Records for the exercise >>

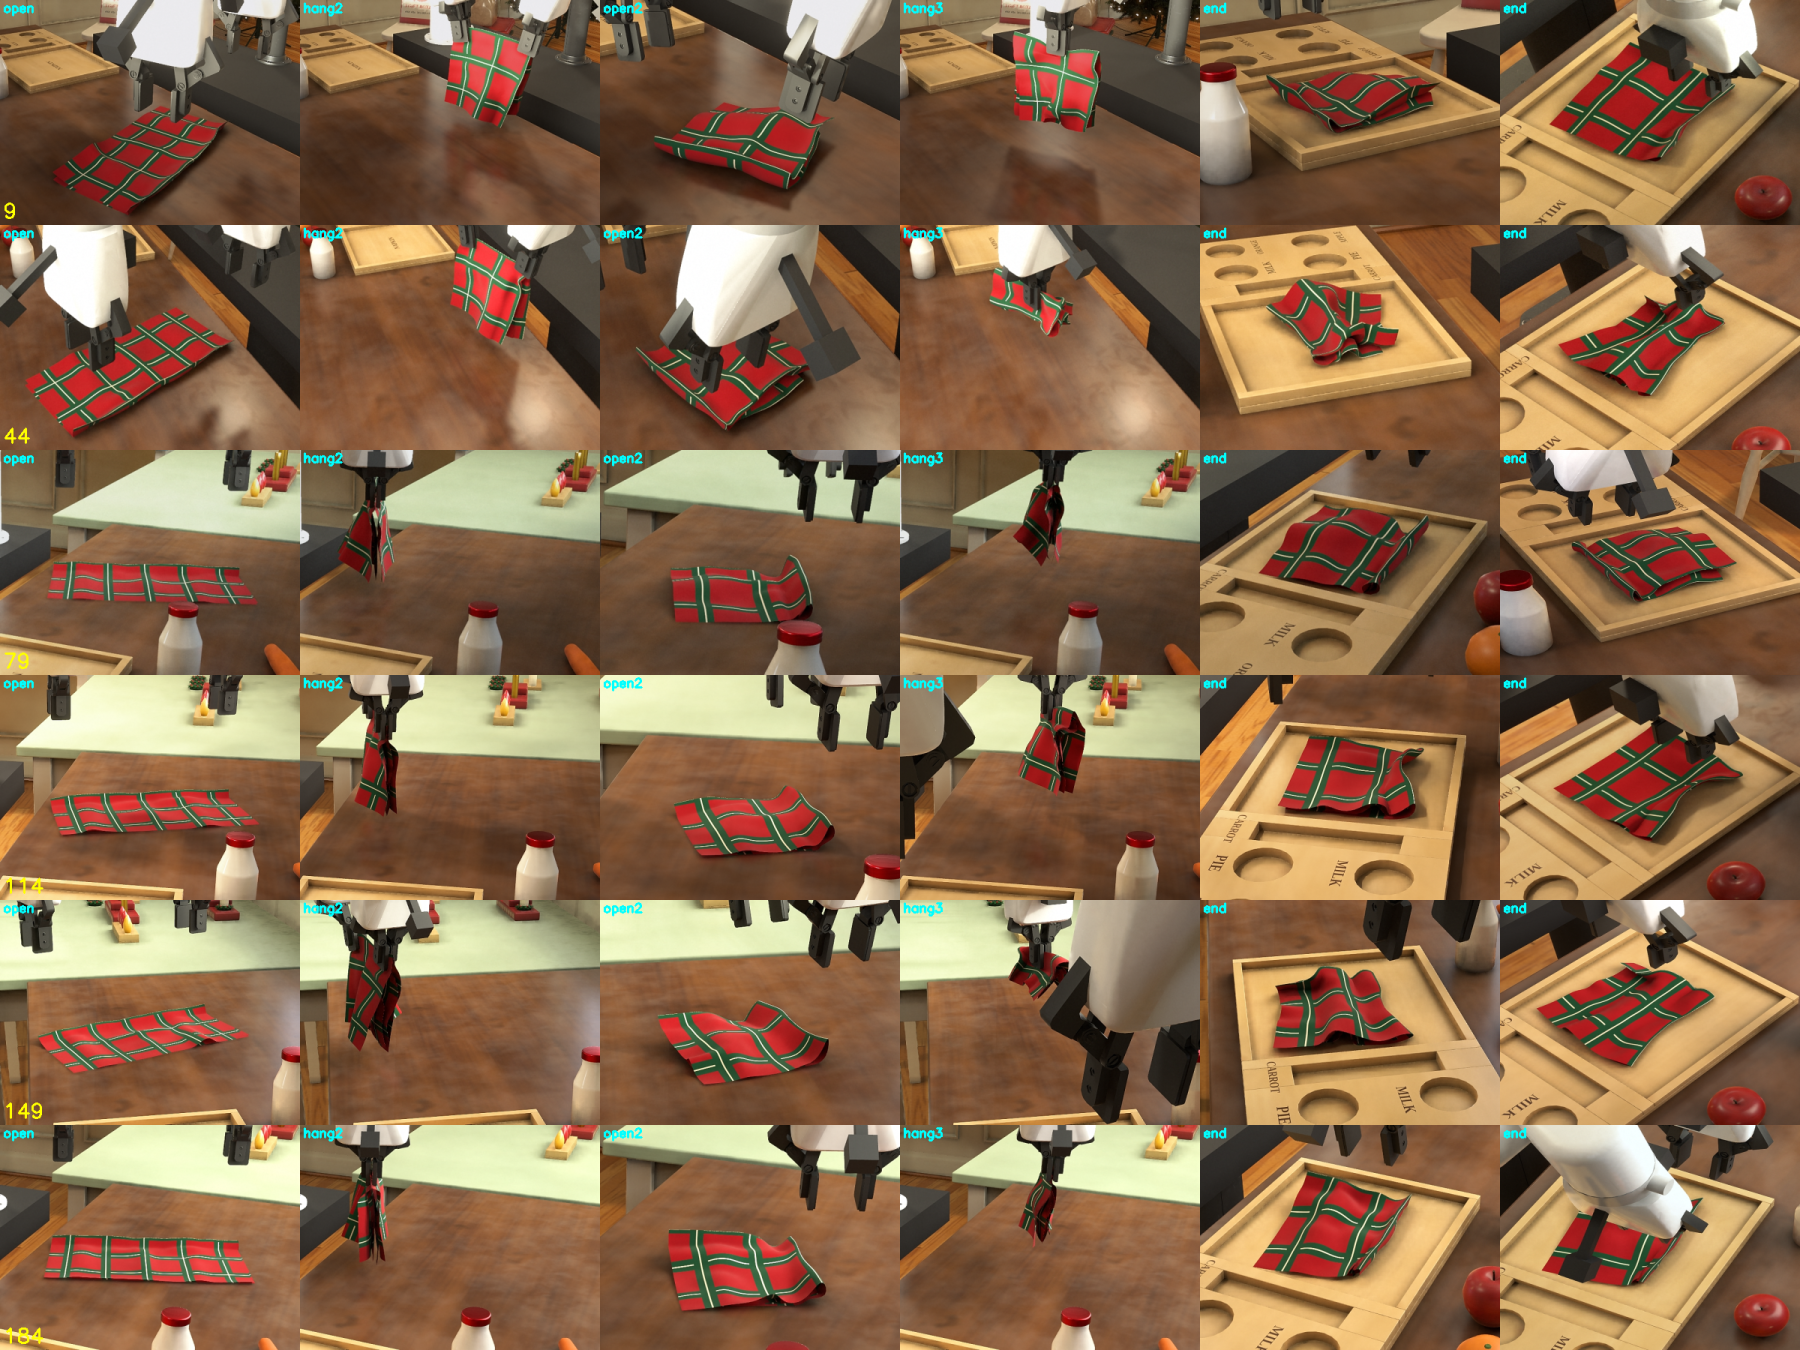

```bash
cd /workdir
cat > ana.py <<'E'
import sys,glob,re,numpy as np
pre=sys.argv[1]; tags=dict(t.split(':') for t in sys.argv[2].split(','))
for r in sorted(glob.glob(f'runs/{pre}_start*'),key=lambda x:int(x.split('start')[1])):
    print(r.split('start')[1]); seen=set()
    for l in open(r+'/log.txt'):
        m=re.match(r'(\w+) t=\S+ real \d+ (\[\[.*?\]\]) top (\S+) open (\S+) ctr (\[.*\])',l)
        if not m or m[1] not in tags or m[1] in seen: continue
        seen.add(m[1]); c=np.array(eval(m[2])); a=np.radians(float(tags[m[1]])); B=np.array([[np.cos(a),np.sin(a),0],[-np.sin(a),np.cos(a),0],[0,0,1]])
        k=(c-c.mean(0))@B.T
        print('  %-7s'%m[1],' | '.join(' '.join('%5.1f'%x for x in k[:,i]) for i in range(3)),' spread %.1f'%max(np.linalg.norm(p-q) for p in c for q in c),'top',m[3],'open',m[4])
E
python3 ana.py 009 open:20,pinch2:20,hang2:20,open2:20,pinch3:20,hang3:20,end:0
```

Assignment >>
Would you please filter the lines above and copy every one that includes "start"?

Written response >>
for r in sorted(glob.glob(f'runs/{pre}_start*'),key=lambda x:int(x.split('start')[1])):
    print(r.split('start')[1]); seen=set()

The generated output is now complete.